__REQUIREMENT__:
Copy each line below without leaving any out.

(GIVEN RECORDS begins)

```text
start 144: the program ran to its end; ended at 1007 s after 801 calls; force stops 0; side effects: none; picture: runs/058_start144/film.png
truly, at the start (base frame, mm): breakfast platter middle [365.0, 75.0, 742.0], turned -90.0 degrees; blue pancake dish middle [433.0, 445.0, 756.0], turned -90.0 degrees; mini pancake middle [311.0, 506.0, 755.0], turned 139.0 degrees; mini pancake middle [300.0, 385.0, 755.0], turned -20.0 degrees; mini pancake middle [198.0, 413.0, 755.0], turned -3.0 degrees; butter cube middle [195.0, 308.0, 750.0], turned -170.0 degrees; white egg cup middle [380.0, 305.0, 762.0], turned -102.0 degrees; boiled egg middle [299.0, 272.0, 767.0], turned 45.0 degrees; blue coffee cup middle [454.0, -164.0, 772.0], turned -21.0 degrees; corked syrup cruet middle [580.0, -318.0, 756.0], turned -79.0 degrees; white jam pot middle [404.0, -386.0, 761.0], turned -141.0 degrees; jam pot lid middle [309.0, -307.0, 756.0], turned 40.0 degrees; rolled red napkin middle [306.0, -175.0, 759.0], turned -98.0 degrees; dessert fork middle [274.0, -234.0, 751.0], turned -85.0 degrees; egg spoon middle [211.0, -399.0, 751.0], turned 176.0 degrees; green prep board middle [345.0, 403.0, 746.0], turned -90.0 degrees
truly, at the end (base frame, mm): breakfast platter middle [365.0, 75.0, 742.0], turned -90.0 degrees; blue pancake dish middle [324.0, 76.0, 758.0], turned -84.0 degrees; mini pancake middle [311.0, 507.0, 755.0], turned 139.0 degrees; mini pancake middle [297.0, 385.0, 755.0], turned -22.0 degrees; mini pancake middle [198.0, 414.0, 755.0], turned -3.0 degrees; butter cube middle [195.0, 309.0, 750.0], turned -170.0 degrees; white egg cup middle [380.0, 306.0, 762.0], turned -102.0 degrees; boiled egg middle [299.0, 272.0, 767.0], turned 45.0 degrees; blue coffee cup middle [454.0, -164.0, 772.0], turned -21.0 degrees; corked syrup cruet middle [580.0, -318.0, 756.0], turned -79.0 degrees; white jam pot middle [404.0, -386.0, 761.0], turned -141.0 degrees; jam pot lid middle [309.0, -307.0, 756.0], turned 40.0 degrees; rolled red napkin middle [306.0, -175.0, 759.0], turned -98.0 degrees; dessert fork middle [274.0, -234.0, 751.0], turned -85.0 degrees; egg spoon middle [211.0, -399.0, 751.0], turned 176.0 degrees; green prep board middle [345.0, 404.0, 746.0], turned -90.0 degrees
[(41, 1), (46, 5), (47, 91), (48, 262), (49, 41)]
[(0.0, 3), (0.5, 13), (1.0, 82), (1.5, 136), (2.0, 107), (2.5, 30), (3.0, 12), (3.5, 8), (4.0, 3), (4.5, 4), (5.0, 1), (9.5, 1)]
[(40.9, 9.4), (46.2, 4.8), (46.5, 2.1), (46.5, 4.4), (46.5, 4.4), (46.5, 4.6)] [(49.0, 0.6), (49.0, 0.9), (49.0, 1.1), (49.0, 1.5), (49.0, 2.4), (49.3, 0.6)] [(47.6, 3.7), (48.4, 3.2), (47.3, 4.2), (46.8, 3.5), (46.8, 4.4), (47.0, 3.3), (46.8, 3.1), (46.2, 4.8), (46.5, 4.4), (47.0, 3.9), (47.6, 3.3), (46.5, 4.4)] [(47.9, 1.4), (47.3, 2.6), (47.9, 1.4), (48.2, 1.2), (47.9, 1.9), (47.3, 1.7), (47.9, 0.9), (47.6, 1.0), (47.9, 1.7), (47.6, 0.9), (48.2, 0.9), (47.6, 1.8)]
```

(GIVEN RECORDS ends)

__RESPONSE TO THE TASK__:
```text
start 144: the program ran to its end; ended at 1007 s after 801 calls; force stops 0; side effects: none; picture: runs/058_start144/film.png
truly, at the start (base frame, mm): breakfast platter middle [365.0, 75.0, 742.0], turned -90.0 degrees; blue pancake dish middle [433.0, 445.0, 756.0], turned -90.0 degrees; mini pancake middle [311.0, 506.0, 755.0], turned 139.0 degrees; mini pancake middle [300.0, 385.0, 755.0], turned -20.0 degrees; mini pancake middle [198.0, 413.0, 755.0], turned -3.0 degrees; butter cube middle [195.0, 308.0, 750.0], turned -170.0 degrees; white egg cup middle [380.0, 305.0, 762.0], turned -102.0 degrees; boiled egg middle [299.0, 272.0, 767.0], turned 45.0 degrees; blue coffee cup middle [454.0, -164.0, 772.0], turned -21.0 degrees; corked syrup cruet middle [580.0, -318.0, 756.0], turned -79.0 degrees; white jam pot middle [404.0, -386.0, 761.0], turned -141.0 degrees; jam pot lid middle [309.0, -307.0, 756.0], turned 40.0 degrees; rolled red napkin middle [306.0, -175.0, 759.0], turned -98.0 degrees; dessert fork middle [274.0, -234.0, 751.0], turned -85.0 degrees; egg spoon middle [211.0, -399.0, 751.0], turned 176.0 degrees; green prep board middle [345.0, 403.0, 746.0], turned -90.0 degrees
truly, at the end (base frame, mm): breakfast platter middle [365.0, 75.0, 742.0], turned -90.0 degrees; blue pancake dish middle [324.0, 76.0, 758.0], turned -84.0 degrees; mini pancake middle [311.0, 507.0, 755.0], turned 139.0 degrees; mini pancake middle [297.0, 385.0, 755.0], turned -22.0 degrees; mini pancake middle [198.0, 414.0, 755.0], turned -3.0 degrees; butter cube middle [195.0, 309.0, 750.0], turned -170.0 degrees; white egg cup middle [380.0, 306.0, 762.0], turned -102.0 degrees; boiled egg middle [299.0, 272.0, 767.0], turned 45.0 degrees; blue coffee cup middle [454.0, -164.0, 772.0], turned -21.0 degrees; corked syrup cruet middle [580.0, -318.0, 756.0], turned -79.0 degrees; white jam pot middle [404.0, -386.0, 761.0], turned -141.0 degrees; jam pot lid middle [309.0, -307.0, 756.0], turned 40.0 degrees; rolled red napkin middle [306.0, -175.0, 759.0], turned -98.0 degrees; dessert fork middle [274.0, -234.0, 751.0], turned -85.0 degrees; egg spoon middle [211.0, -399.0, 751.0], turned 176.0 degrees; green prep board middle [345.0, 404.0, 746.0], turned -90.0 degrees
[(41, 1), (46, 5), (47, 91), (48, 262), (49, 41)]
[(0.0, 3), (0.5, 13), (1.0, 82), (1.5, 136), (2.0, 107), (2.5, 30), (3.0, 12), (3.5, 8), (4.0, 3), (4.5, 4), (5.0, 1), (9.5, 1)]
[(40.9, 9.4), (46.2, 4.8), (46.5, 2.1), (46.5, 4.4), (46.5, 4.4), (46.5, 4.6)] [(49.0, 0.6), (49.0, 0.9), (49.0, 1.1), (49.0, 1.5), (49.0, 2.4), (49.3, 0.6)] [(47.6, 3.7), (48.4, 3.2), (47.3, 4.2), (46.8, 3.5), (46.8, 4.4), (47.0, 3.3), (46.8, 3.1), (46.2, 4.8), (46.5, 4.4), (47.0, 3.9), (47.6, 3.3), (46.5, 4.4)] [(47.9, 1.4), (47.3, 2.6), (47.9, 1.4), (48.2, 1.2), (47.9, 1.9), (47.3, 1.7), (47.9, 0.9), (47.6, 1.0), (47.9, 1.7), (47.6, 0.9), (48.2, 0.9), (47.6, 1.8)]
```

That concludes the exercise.